Updated: April 19, 2023 |
As mentioned above, the shared memory region is divided into two sections, each beginning on a 4 KB page boundary. The first section contains the adios_signature_t, followed by the adios_daq_status_t, followed by one adios_cis_t for each installed card.
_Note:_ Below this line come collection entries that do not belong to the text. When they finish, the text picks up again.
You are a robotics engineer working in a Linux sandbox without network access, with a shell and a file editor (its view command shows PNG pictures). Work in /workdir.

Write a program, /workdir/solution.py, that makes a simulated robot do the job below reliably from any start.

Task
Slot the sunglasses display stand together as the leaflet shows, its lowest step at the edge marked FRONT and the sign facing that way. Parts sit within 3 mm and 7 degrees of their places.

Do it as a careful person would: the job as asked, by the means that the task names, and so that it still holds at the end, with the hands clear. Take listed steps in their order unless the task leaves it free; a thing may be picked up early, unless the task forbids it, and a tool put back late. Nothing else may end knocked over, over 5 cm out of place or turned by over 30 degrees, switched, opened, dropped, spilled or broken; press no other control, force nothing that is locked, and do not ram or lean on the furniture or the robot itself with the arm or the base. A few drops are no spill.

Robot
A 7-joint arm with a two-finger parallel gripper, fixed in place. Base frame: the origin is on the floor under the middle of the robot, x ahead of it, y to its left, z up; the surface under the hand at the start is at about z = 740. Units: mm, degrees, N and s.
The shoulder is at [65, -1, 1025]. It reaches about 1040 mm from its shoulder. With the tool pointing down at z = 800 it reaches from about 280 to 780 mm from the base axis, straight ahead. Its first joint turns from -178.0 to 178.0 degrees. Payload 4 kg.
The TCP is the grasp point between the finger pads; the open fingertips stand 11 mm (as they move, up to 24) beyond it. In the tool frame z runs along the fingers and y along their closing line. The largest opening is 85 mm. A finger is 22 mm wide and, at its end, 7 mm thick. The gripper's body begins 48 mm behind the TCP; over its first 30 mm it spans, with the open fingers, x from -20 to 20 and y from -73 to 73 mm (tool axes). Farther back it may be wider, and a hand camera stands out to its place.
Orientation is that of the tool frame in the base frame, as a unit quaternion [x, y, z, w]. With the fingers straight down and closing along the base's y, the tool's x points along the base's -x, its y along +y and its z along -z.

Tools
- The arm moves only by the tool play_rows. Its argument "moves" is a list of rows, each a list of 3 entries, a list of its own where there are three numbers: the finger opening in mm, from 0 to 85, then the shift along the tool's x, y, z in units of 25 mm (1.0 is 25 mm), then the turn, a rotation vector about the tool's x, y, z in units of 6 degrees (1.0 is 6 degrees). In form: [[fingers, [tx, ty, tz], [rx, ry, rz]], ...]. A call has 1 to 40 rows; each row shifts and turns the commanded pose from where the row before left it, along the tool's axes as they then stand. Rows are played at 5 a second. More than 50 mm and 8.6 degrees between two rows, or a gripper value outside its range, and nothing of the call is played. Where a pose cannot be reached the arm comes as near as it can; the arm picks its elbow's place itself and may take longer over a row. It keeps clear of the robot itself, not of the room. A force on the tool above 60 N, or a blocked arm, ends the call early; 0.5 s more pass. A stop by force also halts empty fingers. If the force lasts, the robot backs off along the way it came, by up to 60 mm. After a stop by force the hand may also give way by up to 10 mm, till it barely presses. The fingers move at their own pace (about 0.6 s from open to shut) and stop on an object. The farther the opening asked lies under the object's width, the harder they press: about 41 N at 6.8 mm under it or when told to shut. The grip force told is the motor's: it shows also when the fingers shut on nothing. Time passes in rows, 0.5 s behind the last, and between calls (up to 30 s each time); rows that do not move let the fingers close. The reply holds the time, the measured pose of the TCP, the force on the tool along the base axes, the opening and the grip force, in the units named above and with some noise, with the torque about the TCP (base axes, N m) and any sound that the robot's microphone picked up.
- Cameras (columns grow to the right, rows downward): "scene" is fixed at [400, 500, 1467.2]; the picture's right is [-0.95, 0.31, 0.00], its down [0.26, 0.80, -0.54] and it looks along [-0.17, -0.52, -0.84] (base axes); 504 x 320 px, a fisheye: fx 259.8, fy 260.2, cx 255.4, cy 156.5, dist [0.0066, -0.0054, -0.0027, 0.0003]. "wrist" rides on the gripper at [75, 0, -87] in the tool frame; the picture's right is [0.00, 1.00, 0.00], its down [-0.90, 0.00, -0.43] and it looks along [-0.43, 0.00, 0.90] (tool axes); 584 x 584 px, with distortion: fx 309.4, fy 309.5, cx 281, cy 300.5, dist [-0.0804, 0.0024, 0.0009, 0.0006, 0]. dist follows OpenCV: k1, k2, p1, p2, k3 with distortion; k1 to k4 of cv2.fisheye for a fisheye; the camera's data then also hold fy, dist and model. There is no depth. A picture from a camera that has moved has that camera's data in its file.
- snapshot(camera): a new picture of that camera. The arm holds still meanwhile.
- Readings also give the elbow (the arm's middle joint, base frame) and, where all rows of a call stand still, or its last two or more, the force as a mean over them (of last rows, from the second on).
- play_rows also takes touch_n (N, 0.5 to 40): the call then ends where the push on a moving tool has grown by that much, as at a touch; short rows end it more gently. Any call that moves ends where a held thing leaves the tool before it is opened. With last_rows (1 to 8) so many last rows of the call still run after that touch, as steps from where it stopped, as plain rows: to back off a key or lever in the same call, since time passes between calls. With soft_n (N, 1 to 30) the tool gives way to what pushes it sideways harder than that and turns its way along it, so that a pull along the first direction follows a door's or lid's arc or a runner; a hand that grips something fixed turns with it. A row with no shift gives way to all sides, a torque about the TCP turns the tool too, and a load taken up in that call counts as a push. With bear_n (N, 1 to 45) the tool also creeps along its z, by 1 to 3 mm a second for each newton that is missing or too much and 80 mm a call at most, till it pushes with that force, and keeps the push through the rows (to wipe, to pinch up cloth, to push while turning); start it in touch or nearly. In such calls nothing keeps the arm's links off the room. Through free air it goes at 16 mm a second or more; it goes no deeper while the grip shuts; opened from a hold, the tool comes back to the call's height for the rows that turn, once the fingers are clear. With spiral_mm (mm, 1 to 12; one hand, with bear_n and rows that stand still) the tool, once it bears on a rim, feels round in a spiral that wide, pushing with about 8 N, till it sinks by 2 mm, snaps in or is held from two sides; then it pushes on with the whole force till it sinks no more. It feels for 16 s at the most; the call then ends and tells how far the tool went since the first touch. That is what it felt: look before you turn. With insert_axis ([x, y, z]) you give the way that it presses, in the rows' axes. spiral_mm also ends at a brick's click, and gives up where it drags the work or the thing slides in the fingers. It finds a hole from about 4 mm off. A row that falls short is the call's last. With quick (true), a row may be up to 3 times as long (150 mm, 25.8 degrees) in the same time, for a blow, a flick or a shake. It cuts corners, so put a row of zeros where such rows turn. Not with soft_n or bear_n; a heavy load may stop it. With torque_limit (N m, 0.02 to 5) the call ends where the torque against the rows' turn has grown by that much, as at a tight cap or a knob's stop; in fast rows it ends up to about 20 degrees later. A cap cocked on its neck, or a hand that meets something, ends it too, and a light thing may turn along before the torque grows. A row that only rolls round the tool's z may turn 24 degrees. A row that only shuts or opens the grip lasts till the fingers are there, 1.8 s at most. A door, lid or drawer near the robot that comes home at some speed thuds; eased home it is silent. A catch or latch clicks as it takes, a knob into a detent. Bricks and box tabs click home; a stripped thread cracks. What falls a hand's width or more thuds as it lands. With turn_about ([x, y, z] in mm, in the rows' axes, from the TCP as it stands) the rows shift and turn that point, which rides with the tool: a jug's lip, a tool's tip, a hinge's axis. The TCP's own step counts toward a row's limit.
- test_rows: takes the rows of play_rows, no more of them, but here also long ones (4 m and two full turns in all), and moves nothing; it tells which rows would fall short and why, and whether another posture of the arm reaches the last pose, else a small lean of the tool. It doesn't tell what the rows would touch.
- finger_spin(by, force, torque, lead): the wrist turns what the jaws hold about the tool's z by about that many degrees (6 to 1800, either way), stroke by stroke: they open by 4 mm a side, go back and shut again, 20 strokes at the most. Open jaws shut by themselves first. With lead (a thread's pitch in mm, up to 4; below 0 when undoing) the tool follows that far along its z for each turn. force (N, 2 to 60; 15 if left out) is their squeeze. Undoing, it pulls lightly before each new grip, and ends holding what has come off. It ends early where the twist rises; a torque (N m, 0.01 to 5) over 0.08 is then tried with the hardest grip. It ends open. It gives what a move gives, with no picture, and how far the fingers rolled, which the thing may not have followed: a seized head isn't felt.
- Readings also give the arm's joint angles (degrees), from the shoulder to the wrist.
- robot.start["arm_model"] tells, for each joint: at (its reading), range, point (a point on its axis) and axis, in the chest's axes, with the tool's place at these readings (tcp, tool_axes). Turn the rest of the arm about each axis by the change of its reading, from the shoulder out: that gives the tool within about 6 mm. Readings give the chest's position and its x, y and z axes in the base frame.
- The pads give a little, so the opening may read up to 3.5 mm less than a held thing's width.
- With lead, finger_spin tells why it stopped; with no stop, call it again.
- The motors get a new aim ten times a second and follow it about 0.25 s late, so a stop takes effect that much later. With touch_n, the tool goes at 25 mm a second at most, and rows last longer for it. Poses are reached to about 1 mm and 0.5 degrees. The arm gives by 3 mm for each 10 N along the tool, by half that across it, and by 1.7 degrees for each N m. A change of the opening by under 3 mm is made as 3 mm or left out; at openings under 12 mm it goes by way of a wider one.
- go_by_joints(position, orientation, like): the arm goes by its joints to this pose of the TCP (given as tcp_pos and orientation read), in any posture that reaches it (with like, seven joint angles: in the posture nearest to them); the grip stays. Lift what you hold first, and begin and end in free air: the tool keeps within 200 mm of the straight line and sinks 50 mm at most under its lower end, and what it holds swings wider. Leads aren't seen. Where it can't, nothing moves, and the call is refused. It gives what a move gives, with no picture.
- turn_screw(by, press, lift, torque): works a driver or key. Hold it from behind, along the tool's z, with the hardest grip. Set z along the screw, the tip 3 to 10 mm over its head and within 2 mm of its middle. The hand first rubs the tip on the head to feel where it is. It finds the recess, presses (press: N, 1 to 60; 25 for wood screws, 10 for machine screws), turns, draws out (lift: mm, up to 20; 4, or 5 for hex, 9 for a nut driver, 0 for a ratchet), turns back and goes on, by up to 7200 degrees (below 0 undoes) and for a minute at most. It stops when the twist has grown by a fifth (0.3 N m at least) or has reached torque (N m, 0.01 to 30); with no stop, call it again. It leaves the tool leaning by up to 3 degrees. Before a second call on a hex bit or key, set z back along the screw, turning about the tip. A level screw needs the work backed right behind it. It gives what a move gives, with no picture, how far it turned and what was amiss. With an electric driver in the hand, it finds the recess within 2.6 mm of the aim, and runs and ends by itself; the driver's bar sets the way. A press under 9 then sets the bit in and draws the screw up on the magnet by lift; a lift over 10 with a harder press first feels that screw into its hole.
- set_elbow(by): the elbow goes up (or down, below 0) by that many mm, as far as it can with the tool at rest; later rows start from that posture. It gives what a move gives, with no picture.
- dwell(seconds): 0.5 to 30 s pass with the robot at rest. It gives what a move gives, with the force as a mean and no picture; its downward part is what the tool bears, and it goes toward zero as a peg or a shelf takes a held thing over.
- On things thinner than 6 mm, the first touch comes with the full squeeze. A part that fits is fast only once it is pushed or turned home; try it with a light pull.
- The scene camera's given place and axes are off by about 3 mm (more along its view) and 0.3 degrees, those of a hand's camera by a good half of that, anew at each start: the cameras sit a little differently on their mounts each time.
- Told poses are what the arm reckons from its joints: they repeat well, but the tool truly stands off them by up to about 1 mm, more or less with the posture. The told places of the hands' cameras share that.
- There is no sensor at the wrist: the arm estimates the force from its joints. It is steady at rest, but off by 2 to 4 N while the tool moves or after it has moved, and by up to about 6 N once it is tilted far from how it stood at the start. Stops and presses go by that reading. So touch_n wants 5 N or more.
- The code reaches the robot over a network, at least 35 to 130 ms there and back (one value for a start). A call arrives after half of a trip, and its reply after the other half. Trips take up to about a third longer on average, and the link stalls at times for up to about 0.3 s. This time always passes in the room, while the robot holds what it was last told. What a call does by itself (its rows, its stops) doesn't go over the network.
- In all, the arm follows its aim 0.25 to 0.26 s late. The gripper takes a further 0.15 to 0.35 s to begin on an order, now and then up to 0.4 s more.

Suppose that we have one PCL-711 card and one DIO-144 installed. This is what the first part of the memory layout will look like:
Offset (bytes) | Name | Size (bytes) | Description | Value |
---|---|---|---|---|
adios_signature_t | ||||
0000 | signature | 4 | Signature | "ADIO" |
0004 | datablock | 4 | Datablock; which 4 KB page the data section starts on | 1 |
0008 | num_cis | 4 | Number of entries in the CIS | 2 |
000C | num_elems | 4 | Size of the ring buffer | 2000 |
adios_daq_status_t | ||||
0010 | head | 4 | Index to the newest valid and stable data element | 0 |
0014 | tail | 4 | Index to the oldest valid and stable data element | 99 |
0018 | element_size | 4 | Size of each element, including any padding | 52 |
adios_cis_t | ||||
001C | name | 128 | Name of the device | /dev/pcl711-02d0 |
009C | nai | 4 | Number of analog inputs | 8 |
00A0 | nao | 4 | Number of analog outputs | 1 |
00A4 | ndi | 4 | Number of digital inputs | 16 |
00A8 | ndo | 4 | Number of digital outputs | 16 |
00AC | nbpc | 4 | Number of bytes per channel | 2 |
00B0 | maxresai | 4 | Maximum bit resolution of analog input | 12 |
adios_cis_t | ||||
00B4 | name | 128 | Name of the device | /dev/dio144-0220 |
0134 | nai | 4 | Number of analog inputs | 0 |
0138 | nao | 4 | Number of analog outputs | 0 |
013C | ndi | 4 | Number of digital inputs | 144 |
0140 | ndo | 4 | Number of digital outputs | 144 |
0144 | nbpc | 4 | Number of bytes per channel | 3 |
0148 | maxresai | 4 | Maximum bit resolution of analog input | 0 |
014C–0FFF | Filler |
The second part of the shared memory contains the data. Each data set consists of a tiny adios_data_header_t followed by the samples from the various cards. There are as many data sets as specified with the command line -S option (or the default of 1000).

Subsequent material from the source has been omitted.